Your local public health nurse might be of assistance here as they will be familiar with dealing with care of the elderly, and your mother might find it easier to take direction from a professional. If this is not available to you, your mother’s GP may be able to help as again your mother may have a long and trusting relationship with them.
Your relationship with your sister is one that should be given great care as you will need each other in the tough times ahead as your mother’s health deteriorates. Is it possible for you to offer some respite care and you care for your mother for a few days while your sister stays in your home?
After this, your sister may have some clarity and energy to discuss a care plan going forward as the alternative option is that any decisions will be made during a crisis. Your brother is also a participant and his role in managing your mother’s nightly incontinence is not mentioned. Perhaps if your mother knew that he would be involved in her nightly care, she might be open to alternatives? In any case, he is a central part to the whole family role in caring for your mum.
In order to get a team approach, where no one feels unduly burdened in the caring role, there are some steps that might be taken. The HSE and Age Action Ireland have very good information and advice available for care of the elderly and there is a lot of expertise that can be leant into.
The difficulty for any family is that assumptions may exist that can underlie any communication and this is the first thing that needs to be tackled. For example, you may think that your brother is unwilling to do night-time support, or that your mother is unable/unwilling to change, and these ideas might then block conversations or prevent some options being discussed.
To create the best circumstances in which a useful discussion can take place you might first look to your own attitudes of helplessness and frustration, as this plays a part in the responses you get from your sister and your mum.
Choose an attitude of openness and compassion (for everyone, yourself included) and try not to solve everything in one go. Your mum is just out of hospital, so this is a good time to approach future issues as everyone is now aware that crisis and interventions are on the cards.

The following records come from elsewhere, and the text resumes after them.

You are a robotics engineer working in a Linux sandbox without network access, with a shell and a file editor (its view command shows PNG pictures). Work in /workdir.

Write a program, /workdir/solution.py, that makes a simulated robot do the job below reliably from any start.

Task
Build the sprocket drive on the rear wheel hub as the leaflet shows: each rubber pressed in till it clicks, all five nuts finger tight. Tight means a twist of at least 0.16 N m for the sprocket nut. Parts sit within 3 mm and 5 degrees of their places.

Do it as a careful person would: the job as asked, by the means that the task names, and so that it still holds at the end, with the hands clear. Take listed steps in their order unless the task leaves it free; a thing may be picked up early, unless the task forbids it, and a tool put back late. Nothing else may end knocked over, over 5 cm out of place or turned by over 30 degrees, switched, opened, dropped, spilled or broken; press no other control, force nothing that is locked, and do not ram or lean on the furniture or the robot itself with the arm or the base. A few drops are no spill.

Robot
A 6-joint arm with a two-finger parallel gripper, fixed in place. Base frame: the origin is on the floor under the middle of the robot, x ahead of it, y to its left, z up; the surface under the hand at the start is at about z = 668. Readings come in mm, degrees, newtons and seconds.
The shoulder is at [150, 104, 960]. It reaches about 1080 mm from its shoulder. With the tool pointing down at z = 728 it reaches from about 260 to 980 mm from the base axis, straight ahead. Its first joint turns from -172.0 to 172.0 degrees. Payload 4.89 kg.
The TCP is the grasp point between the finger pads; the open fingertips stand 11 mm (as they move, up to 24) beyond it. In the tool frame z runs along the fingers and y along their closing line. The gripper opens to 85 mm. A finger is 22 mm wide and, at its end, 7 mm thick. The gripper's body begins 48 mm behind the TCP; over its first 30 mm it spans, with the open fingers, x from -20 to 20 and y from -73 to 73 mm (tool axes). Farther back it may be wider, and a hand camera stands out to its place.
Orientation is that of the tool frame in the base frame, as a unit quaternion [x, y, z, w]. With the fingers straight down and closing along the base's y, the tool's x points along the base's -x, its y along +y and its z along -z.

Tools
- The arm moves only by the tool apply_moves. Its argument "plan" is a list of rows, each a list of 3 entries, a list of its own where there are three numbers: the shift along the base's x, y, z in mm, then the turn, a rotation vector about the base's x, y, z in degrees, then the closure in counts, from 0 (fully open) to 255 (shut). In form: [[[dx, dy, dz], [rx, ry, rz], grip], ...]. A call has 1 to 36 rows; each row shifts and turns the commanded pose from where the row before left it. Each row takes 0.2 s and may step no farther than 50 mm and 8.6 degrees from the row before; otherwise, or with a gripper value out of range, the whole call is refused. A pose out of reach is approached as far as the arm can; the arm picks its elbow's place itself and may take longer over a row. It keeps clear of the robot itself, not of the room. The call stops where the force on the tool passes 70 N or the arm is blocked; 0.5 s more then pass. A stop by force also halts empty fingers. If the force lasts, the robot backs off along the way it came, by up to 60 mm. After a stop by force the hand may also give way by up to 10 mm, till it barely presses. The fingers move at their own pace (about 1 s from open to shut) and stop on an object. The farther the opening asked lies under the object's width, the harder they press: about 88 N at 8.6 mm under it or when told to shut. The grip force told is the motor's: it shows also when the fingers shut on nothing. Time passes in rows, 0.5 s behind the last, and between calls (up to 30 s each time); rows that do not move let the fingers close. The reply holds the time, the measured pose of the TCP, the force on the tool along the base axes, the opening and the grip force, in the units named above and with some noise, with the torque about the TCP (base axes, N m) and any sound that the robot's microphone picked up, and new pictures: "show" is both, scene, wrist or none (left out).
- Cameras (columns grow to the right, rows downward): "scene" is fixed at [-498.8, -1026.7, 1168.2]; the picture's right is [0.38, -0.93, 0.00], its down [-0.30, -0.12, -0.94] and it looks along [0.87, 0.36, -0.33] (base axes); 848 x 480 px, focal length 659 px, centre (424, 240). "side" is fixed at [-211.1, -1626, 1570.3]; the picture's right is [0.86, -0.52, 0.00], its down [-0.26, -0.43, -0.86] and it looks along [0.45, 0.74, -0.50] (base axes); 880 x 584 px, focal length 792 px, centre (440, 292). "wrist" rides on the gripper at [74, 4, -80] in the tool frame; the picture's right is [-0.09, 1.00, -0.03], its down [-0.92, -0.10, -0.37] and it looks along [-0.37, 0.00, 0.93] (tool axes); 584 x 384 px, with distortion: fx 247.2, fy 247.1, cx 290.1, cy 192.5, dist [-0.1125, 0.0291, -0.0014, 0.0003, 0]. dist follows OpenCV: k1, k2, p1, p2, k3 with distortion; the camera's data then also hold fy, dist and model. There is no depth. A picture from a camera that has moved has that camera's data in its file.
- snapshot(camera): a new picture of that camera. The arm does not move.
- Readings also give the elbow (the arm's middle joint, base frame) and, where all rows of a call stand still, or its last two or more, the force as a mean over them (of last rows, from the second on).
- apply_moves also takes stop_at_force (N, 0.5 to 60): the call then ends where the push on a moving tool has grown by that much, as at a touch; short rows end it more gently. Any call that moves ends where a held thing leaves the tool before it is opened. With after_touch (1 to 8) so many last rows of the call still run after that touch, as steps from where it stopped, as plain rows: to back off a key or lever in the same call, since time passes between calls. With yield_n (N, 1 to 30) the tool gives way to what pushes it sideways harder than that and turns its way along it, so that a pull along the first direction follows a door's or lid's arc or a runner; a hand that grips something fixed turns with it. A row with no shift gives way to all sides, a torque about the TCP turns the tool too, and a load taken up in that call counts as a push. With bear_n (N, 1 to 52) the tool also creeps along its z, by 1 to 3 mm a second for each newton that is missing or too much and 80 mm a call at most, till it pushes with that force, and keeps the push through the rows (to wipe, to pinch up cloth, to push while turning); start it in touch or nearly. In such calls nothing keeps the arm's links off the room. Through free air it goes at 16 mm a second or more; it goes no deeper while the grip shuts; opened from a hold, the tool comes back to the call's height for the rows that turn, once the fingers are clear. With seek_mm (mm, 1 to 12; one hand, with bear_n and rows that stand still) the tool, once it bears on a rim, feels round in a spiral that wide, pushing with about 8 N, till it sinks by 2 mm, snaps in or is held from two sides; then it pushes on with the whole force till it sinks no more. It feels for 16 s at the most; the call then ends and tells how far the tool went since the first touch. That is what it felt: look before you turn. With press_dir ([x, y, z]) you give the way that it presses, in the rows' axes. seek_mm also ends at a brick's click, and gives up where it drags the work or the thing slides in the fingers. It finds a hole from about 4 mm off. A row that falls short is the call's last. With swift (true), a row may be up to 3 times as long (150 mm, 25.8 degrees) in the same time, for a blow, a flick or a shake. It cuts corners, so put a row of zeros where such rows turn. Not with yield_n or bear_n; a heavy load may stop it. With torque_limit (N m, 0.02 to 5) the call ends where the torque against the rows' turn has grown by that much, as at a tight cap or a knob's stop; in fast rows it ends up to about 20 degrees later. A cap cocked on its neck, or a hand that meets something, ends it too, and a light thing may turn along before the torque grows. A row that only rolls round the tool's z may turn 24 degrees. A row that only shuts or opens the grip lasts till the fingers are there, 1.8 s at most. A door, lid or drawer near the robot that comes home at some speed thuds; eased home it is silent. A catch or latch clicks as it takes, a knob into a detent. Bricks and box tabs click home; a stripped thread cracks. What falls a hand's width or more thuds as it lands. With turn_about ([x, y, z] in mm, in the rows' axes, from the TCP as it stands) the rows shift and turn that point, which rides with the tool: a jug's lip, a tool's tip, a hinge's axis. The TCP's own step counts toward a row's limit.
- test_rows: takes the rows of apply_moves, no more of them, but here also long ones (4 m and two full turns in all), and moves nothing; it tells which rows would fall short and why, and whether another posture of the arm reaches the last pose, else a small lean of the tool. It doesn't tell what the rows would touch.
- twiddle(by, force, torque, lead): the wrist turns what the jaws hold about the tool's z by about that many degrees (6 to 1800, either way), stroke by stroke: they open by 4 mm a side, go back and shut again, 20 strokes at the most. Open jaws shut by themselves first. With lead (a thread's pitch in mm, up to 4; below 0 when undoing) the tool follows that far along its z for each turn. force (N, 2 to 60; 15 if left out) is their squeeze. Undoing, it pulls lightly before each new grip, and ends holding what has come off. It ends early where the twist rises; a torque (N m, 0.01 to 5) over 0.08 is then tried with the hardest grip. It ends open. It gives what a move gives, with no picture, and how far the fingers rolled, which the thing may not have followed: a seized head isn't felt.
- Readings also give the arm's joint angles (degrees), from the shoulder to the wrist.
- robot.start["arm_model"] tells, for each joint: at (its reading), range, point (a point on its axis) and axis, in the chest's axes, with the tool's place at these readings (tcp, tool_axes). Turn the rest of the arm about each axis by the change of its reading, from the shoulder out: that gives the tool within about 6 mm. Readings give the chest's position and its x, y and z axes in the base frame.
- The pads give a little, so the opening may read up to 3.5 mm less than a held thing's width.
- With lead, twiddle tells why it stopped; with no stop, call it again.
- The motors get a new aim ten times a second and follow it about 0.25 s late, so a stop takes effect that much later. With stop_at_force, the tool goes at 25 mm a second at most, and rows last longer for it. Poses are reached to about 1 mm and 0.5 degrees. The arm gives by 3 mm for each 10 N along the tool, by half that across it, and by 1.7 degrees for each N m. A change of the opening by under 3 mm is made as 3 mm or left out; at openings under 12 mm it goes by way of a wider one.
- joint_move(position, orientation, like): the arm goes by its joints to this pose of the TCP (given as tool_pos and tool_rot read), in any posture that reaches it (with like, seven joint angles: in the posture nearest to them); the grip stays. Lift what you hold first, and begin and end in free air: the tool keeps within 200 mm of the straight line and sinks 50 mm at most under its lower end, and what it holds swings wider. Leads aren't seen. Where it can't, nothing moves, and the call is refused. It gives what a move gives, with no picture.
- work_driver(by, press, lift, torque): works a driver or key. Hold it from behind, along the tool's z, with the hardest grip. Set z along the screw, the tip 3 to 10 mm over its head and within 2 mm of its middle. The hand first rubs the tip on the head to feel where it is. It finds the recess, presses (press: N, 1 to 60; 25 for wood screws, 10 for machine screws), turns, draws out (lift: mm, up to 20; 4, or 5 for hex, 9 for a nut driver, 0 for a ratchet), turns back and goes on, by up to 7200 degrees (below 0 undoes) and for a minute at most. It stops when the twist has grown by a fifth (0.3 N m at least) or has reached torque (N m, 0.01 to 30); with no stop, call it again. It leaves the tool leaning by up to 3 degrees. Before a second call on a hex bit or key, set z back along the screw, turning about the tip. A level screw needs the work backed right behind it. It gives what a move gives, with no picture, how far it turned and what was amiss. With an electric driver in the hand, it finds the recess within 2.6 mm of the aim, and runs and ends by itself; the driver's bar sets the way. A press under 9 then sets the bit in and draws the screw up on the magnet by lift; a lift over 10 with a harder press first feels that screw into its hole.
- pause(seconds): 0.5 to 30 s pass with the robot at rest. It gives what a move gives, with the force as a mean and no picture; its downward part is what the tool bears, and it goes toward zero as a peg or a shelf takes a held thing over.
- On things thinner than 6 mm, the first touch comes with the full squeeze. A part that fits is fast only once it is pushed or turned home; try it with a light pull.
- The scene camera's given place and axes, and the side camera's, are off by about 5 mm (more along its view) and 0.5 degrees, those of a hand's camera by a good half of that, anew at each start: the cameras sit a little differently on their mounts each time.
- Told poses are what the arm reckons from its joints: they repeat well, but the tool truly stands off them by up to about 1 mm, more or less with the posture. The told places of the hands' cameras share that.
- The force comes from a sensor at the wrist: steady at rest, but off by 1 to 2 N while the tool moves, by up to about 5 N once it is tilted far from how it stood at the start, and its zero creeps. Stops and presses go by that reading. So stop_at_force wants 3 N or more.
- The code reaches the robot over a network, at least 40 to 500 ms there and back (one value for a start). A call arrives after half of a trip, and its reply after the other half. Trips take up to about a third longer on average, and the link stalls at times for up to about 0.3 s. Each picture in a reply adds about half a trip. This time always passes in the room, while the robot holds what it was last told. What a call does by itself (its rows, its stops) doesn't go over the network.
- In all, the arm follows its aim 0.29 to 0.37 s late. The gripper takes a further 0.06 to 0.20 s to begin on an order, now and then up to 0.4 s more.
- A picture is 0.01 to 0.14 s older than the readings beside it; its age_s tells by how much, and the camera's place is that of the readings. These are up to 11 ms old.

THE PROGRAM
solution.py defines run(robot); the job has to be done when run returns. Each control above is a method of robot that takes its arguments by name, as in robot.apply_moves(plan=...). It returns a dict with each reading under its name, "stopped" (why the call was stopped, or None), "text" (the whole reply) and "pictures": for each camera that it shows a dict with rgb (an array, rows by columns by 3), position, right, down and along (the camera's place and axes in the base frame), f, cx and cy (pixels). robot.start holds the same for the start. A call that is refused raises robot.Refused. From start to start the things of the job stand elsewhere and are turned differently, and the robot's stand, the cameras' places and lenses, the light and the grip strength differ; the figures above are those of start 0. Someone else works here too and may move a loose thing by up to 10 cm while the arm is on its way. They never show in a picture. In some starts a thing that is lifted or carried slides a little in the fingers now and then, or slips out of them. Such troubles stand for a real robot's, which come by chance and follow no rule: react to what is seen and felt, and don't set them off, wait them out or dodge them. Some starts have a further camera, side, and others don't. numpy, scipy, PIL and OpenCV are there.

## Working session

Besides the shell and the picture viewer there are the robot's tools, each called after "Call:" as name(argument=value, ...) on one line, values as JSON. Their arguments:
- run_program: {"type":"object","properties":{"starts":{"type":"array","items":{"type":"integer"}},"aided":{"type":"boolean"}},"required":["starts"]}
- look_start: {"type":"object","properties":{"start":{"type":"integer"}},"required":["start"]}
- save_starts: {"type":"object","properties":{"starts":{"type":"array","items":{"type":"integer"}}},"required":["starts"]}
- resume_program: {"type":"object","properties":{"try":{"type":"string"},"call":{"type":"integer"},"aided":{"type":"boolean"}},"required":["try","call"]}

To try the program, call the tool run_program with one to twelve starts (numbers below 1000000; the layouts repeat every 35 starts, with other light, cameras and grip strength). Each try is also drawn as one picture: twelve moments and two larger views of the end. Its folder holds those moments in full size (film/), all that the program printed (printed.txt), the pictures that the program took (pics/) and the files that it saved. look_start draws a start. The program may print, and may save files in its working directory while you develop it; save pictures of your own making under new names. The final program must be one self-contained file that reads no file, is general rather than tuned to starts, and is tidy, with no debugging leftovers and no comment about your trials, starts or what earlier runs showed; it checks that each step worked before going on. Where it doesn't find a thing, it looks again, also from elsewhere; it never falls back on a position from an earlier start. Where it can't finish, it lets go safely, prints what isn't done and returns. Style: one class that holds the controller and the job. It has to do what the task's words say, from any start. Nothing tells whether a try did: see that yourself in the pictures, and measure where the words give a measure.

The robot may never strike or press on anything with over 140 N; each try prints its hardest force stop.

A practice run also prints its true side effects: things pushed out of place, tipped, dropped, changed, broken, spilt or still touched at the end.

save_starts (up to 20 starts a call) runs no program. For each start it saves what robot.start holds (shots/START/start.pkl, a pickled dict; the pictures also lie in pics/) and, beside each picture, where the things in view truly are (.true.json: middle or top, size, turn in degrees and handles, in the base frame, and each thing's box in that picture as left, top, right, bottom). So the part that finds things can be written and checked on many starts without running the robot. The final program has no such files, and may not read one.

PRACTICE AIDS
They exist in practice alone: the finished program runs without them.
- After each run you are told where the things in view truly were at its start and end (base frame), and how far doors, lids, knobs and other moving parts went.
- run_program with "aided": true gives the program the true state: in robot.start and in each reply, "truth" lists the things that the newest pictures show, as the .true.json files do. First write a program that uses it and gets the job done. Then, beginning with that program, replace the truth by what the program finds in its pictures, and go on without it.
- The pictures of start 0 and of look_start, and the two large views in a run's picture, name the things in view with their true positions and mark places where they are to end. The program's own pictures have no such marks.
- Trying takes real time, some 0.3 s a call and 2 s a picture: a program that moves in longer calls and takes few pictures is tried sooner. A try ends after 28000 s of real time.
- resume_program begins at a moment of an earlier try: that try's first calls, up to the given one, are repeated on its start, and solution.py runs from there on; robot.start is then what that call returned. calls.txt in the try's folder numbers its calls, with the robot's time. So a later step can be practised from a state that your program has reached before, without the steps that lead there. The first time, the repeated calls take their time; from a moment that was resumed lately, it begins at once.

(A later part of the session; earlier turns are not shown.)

[ ‘I care for my elderly parents, but my efforts are taken for granted. I think I might be going mad’Opens in new window ]
Could you ask everyone how they are and ask questions to open the discussion up to include their concerns for the future and what they think you all need to discuss as a family? Asking questions leads people to their own realisations. The others may have ideas of how to proceed that are similar to yours or they could suggest some things that you have not yet thought of.
The reason you are upset, and your sister is suffering, is ultimately because of your love for each other, and this is a great starting point as you all look at how best to take care of your mum and each other going forward. This is a wonderful legacy that your mum has created.
Acceptance and letting go plays a role throughout life and all of you have your own work to do on this. You need to let go of your solutions, seek out expertise and open the conversation up to include all of you, so that together you can meet the needs that are arising.
This will be an ongoing, changing situation so try not to hang on to fixed solutions but create flexibility and openness to what lies ahead.